365 days

“Nothing lasts.”  That might sound pessimistic to the average bear but to a gardener it’s a liberating, life affirming and exciting truth.

Yesterday a lucky group of gardeners and Blithewold supporters had the pleasure of listening to and laughing with Margaret Roach (former editor of Martha Stewart Magazine) as she talked about 365 days of gardening on her property in the Berkshires.  She showed slides of her garden’s transformation from a steep hillside populated with fallingdown outbuildings and plastic lawn furniture to a steep hillside of gorgeous gardens, meadow and fabulous mountain views.  We were treated to full disclosure of hilarious rookie mistakes, tragic losses, happy accidents and sublime moments – what gardening is all about.  Margaret encouraged us to defy “conventional wisdom” whenever our gardens require us to be more creative.  Question authority (even when the authority is Martha Stewart)!  Be willing to learn from and laugh at the mistakes you make along the way.  And suffer the failures and losses with the hope and optimism of fresh opportunity (new plants!).

Margaret also gently chided us for saying “the season has ended”.  For her, and you can read her philosophy on her blog A Way to Garden, the garden year begins with “conception” and continues through to “senescence” and death.  Nothing lasts – but the whole process is precious.  To ignore or deny the truth and beauty of the garden’s decline is to miss part of the point of gardening – as much as denying a bud in spring.  We gardeners know it’s true and yet it’s a good reminder to hear a kindred spirit say it out loud.  Maybe don’t be in such a rush to clean up, she says and enjoy the fade.  And even if you’re like me – ready for a break, inclined to be indoors when it’s cold out – go back outside – in your p.j.s if that’s what you’re wearing, and take another look at the garden.

This year’s Garden Design Luncheon was a roaring sold out success – everyone involved with organizing it did a fabulous job – and I overheard all sorts of buzzing about how wonderful Margaret’s talk was.  For me, the day was extra special:  Not only did I have the honor of walking around Blithewold with Margaret (sadly, the frogs were chilly and anti-social), but I also sat in the fun-seat next to Layanee and her friend Lois at lunch (it was like being at the kid’s table).  Layanee promoted the luncheon on her radio show (The Garden Guys – and Gal), gave away tickets and also took the beautiful portrait of Margaret shown above.  Thank you, Layanee!

In honor of Margaret’s visit, for Garden Bloggers Bloom Day (hosted by Carol at May Dreams Gardens), here are some of mid-November’s gray hairs at Blithewold:

What’s growing old in your garden?

9 thoughts on “365 days

  1. Thanks to you for the wonderful tour yesterday, the great reception…and now this post. Oh, and the TERRARIUM. I think we need to do a cross-blog terrarium thing; a great winter subject!

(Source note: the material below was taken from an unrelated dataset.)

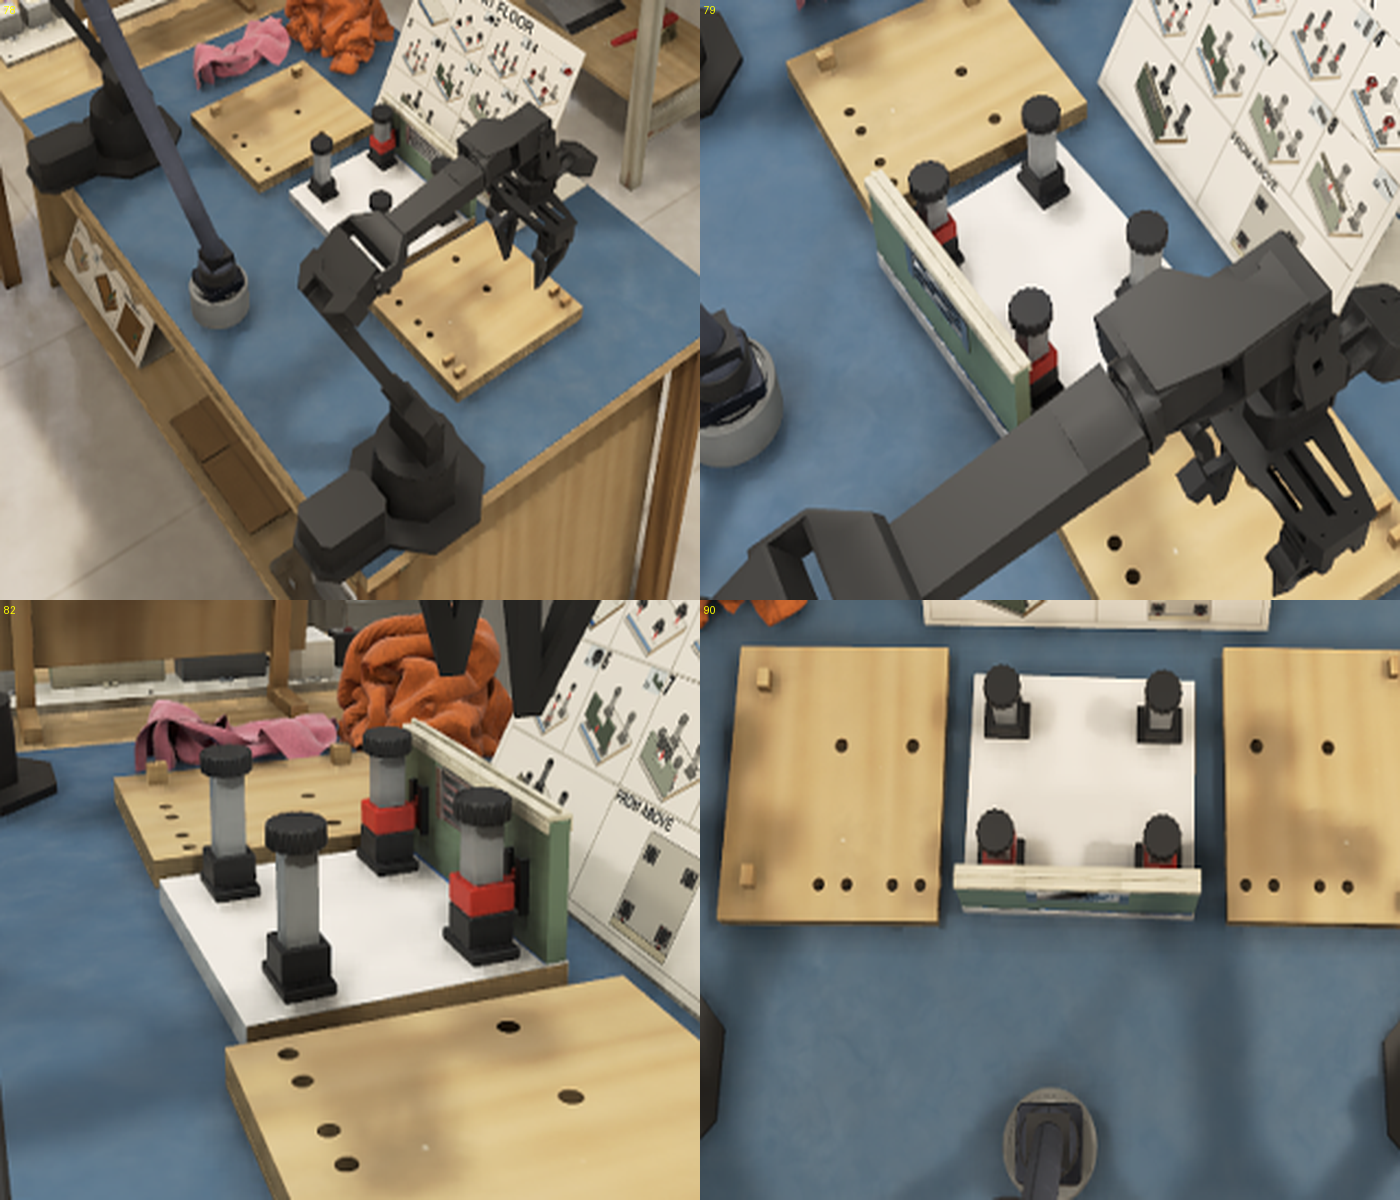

    My pleasure, Margaret – truly! And that’s a perfect idea – you know I’m always ready to make more terrariums… -kris

  2. Kris, It sounds like a wonderful experience and being at the table with Layanee and Lois had to be fun…We don’t have to stop gardening in my zone 7 garden…we take breaks but I can usually find some garden activity.

    The garden looks lovely and just a little different from its exuberance when I was visiting during the fall! Have a good weekend!

    Gail

    Gail, You know just how fun it could be! Are you planning your next RI trip yet? -kris

  3. Sounds like a wonderful luncheon and talk with Margaret. I agree with her, let the garden fade away gradually in the fall and don’t be in such a hurry to clean it all up and run inside to hide from winter! As your pictures show, there is a certain beauty in the ‘fade’.

    Thanks for an interesting, and always informative, bloom day post. I really do need to plan a trip to Rhode Island sometime!

    Carol, Come on over any time of year – it’s gorgeous even when faded! -kris

  4. Kris, Someone asked me what the lecture covered and I was not nearly so eloquent as you were in this great post but, I too, thoroughly enjoyed the travails of Margaret. I agree, that it was like being at ‘the kids table’ with you, Gail, Lois and the rest and believe me, the pleasure was all mine. Thanks for the ‘shout out’. I think we will have to discuss this ‘lavender’ issue in more depth sometime this winter. I will bring the tea and crumpets!

    Layanee, it’s a deal! I’m still thinking a lot about the lavender challenge (for those who might wonder, I’m challenged by the color, not the plant)! -kris

  5. Kris, your description of Margaret’s talk is wonderful. I would love to have heard it.

    Margaret, why don’t you come to Austin and give your talk? We don’t stop gardening here all winter, and you’d meet a lot of garden bloggers. :-)

    Pam, I wish you could have been here! -kris

  6. Great post, Kris… and I had to laugh at the whole “question authority, even if it’s Martha Stewart” part of that talk! I think I could do that from here, but if she were my boss… okay, I’d be more than a little intimidated. :)

    By the way, I need to get some of that cuphea for next year. Do you guys grow that from seed? Lovely!

    Kim, That cuphea is one of my faves too but it’s a pretty late bloomer – as a matter of fact, the first year we grew it, it didn’t bloom until we brought it in for the winter. I can’t remember where we found it (possibly Avant Gardens though I don’t see it in their catalog now) but we’ve grown it from cuttings, not seed. -kris

  7. Looks like you have some pretty blue blooms to the left of that one photo.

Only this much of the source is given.